DrDoobs · 02/05/2010 09:36

FYI it may be possible for the school to not overadmit, even when one of the exceptions applies. Our school recently strongly objected (governors and head) to the LEA wanting to overadmit to yr2 (which is already 31 following a temporary over admission), and as a result they have not forced the 32nd child onto the school.

Cazzybabe · 02/05/2010 14:40

My DD is in a Reception class of 33 (Due to admin errors etc during last year's admissions I think) I thought they had to keep to 30, but apparently in Reception they don't have to - it is only once they get to Y1. If there are still more than 30 in their class when they get to Y1 in September, the school have said they will have to get an extra teacher not just extra TA.

ihearttc · 02/05/2010 14:50

My DS is in a reception class on 30-well actually its really a class of 60 because its 2 classrooms made open plan so although they are in 2 separate classes its really 1 big class cause they mix up so much.

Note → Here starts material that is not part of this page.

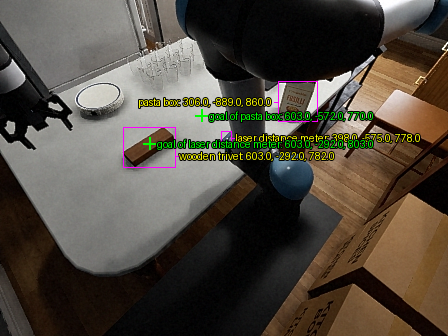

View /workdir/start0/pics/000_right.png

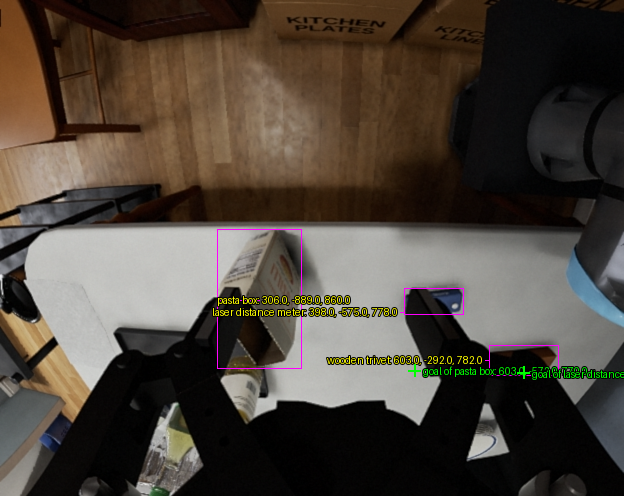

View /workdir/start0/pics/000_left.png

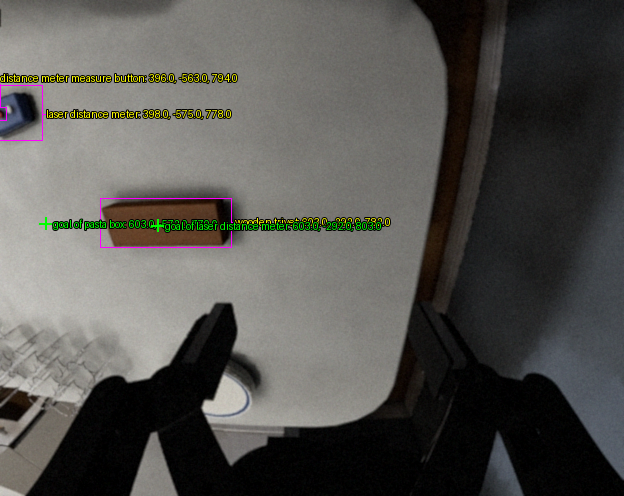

I was really worried this time last year at the prospect of him going from about a 1-5 ratio at private nursery (it was all we could find when we moved here)to a huge classroom with 1 Teacher and a TA and 30 children but it has actually been quite amazing both in terms of how he has coped with it and how the teachers themselves deal with it. Im sure they would love smaller classes themselves but as another poster said not a huge amount gets done in a big group anyway.

I think if the teacher is good enough and knows how to handle and engage the children then a class of 30 is not so bad. FWIW we had the chance to send him to a teeny tiny primary in the next village but decided against it cause was mixed classes with 15 children in each class but only 7/8 in each year. Yes the classes were small but you are a bit stuck if you don't get on with any of the other children. At least with a larger class there is a bigger friendship pool.